Human (Клубков) - страница 29

Когда она умерла, снова мучимый стыдом и сердечной болью, он расспрашивал о ней праздно-равнодушных европейских путешественников с похожими на маленькие карманные зеркала альбомчиками для мгновенной зарисовки окрестных видов, но они только умиленно вспоминали мозаичную Венеру и - зачем-то - памятник Александру Клювину, с искаженным непереносимой болью лицом, с пустыми глазницами, из которых, как кровь, текла вскипевшая застывшая бронза. Почти таким - разве что в обычном европейском костюме - его видели в последний раз, когда, слепо шаря руками в беззвучном воздухе, спотыкаясь на лестничных ступенях, он навсегда выходил из университетского дворца, среди молчаливой студенческой толпы, пораженной жалким и страшным зрелищем.

Тяжело сидящий на камнях бородатый булочник как будто подслушивал его мысли, или просто был хорошо осведомлен о том, что было его воспоминаниями.

"Вы напрасно снова сделались любовником своей мачехи, - с отвращением сказал он, - Да, она все, все знала о смерти Сони Грюневальд. Это вы правильно угадали. Но она ведь и убила ее. Придушила и свернула шею в университете на лестнице. Ей ведь было это проще простого. Она там читала лекции по утрам. Скучные, глубокие и сухие, как заброшенный безводный колодец. А по вечерам танцевала на канате. Так вот, несколько минут ее не было: вместо нее перед студентами балаболила иллюзия. А потом, свернув Соне шею, она вернулась".

Подложный булочник, осторожно встав и не отпуская сафьянового саквояжа, приседая, подобрался к краю пропасти и, протянув руку, бережно сорвал бледно-желтый горный тюльпан, казалось, волшебно выросший прямо из горной породы.

"За что она убила ее?" - глухо спросил пасынок Зангези.

Вместо ответа рыжий бородач перекинул ему на колени саквояж.

"Не скажу. Моя маленькая месть. Я боготворил ее", - его большие, странно неподвижные глаза стали холодны и жестки, - "Но я простил ее убийство Ольге Зангези. Но не прощу трусости. Вы трус".

Пасынок циркачки вскочил. Саквояж скатился с его колен, тяжело стукнув о камни.

Его собеседник даже не подумал встать и только брезгливо отпихнул повалившуюся на бок сафьяновую бомбу тяжелоподкованным каблуком, как будто намеренно и расчетливо хотел умереть.

"Вы все время были в городе.
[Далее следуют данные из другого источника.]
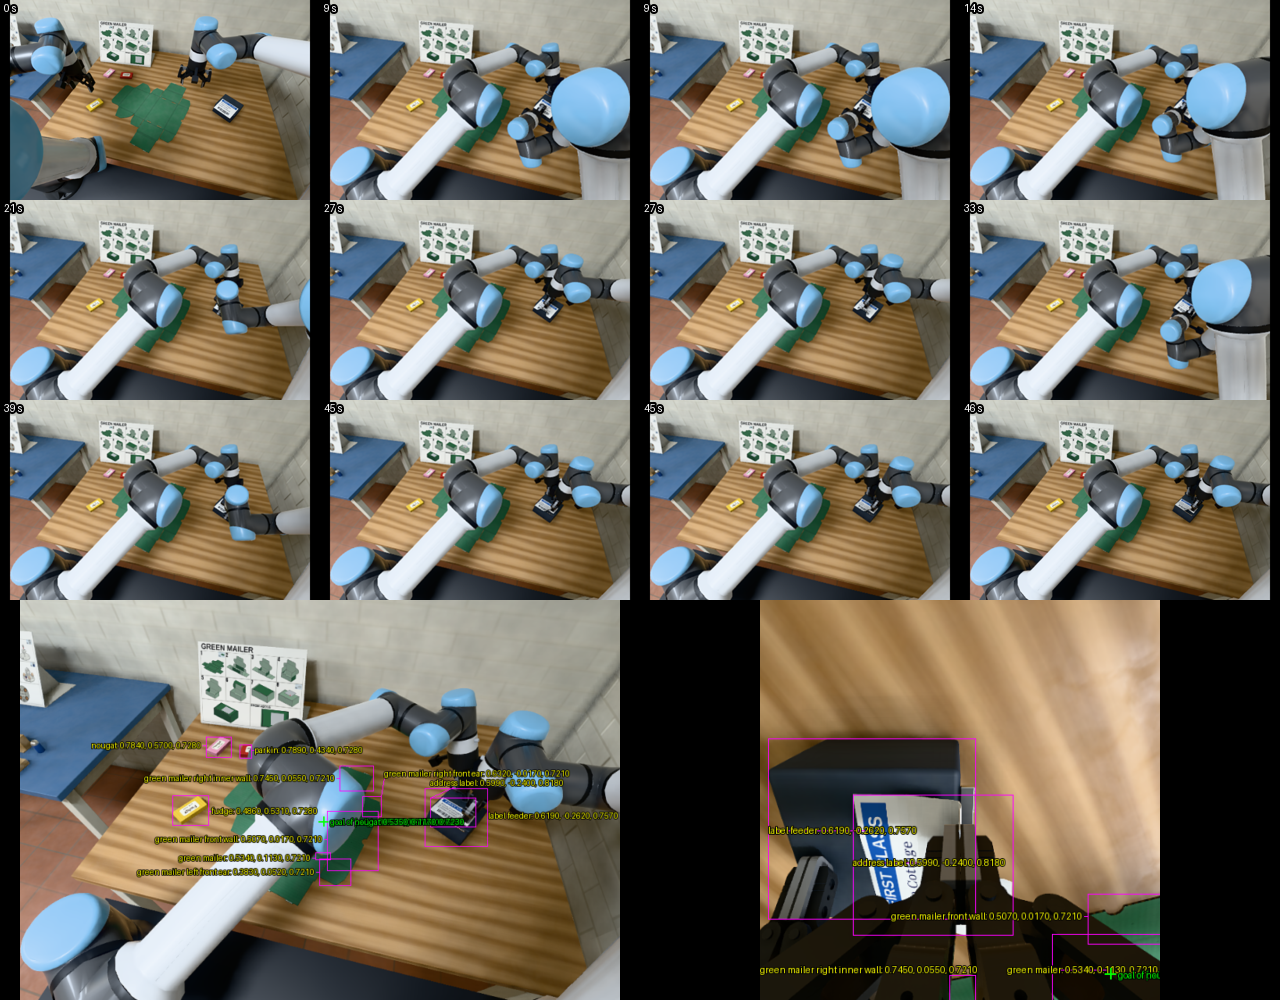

Она день за днем ждала вас. Был осужден и покончил с собой ее отец. Ее мастерскую разгромили во время обыска. Я спасал ее рисунки, очищая их от следов человеческих копыт. Помните военный мятеж? Ее изнасиловали рехнувшиеся от вседозволенности подростки. Вы все время были в городе! - Ваше счастье, - глухо добавил он, - что она успела перед смертью найти более достойного человека".